Mimmo Savino - 30/11/2019, 11:30

Sezione di Bari
Gradito ritorno presso i locali della Sezione di Bari lo scorso 25 novembre: dopo circa 6 anni dalla sua ultima visita sezionale è tornato per trascorrere una serata con gli associati baresi Elenito Di Liberatore.
Passato dai più grandi palcoscenici sportivi al nuovo ruolo di Componente della Commissione Nazionale della Serie C, Di Liberatore non ha fatto mancare a tutti i presenti il suo calore e la sua passione per il mondo arbitrale. Platea delle grandi occasioni in Sezione, arricchita anche dal Presidente della Sezione di Molfetta e dagli associati pugliesi che militano in Serie C.
“E’ inutile dargli il benvenuto, perché per Elenito la Puglia è già la sua seconda casa. Un’amicizia che personalmente mi porto avanti da tantissimo tempo, la sua presenza oggi tra noi è soprattutto per ricordare il nostro grandissimo Antonello, ad un anno dalla sua scomparsa”, le parole del Presidente, Nicola Favia, subito dopo il video di presentazione di Elenito Di Liberatore, che raggruppava in pochi minuti la storia arbitrale dell’ospite.

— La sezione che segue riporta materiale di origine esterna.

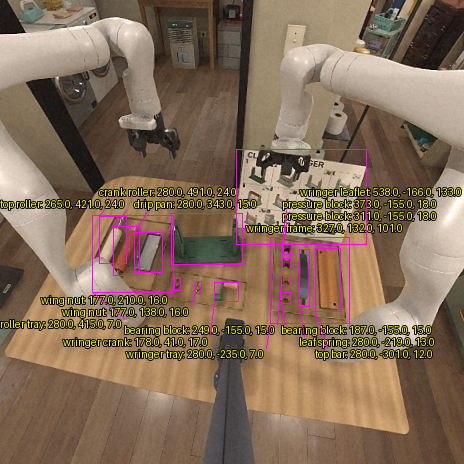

“E’ un onore per me tornare qui a Bari, in un momento particolare, vale a dire nel primo anniversario della scomparsa di Antonello, di cui Nicola Favia mi ha parlato tanto e che nessuno di noi dimenticherà mai – le prime parole di Elenito - Vi ringrazio per il caloroso benvenuto e l’immagine più bella del video che mi avete ‘regalato’ è quella con mio figlio, perché le partite disputate restano per sempre come dei numeri, ma i sentimenti restano dentro, per sempre!”.
“Oggi vedo qui tantissimi giovani ragazzi, e ricordo quando ero lì al vostro posto: ero proprio come voi, una pagina bianca tutta da scrivere. Per questo vi dico di sognare, sempre, non lo dimenticate mai, seguite il vostro obiettivo con perseveranza: così come quando si parte in una corsa dei 100 metri, bisogna fissare il traguardo e cercare di raggiungerlo con tutte le vostre forze!”.
Dopo aver sottolineato l’importanza della conoscenza del Regolamento in modo tale da essere inattaccabili tecnicamente, Di Liberatore si è voluto soffermare sul comportamentale: “L’educazione è fondamentale: dovete sempre dare rispetto a tutti, per poterlo ricevere da tutti, perché in campo siete come direttore d’orchestra e tutto dipende da voi, da una vostra decisione o anche da un solo vostro piccolo gesto, che potrebbe cambiare tutto l’andamento della gara”.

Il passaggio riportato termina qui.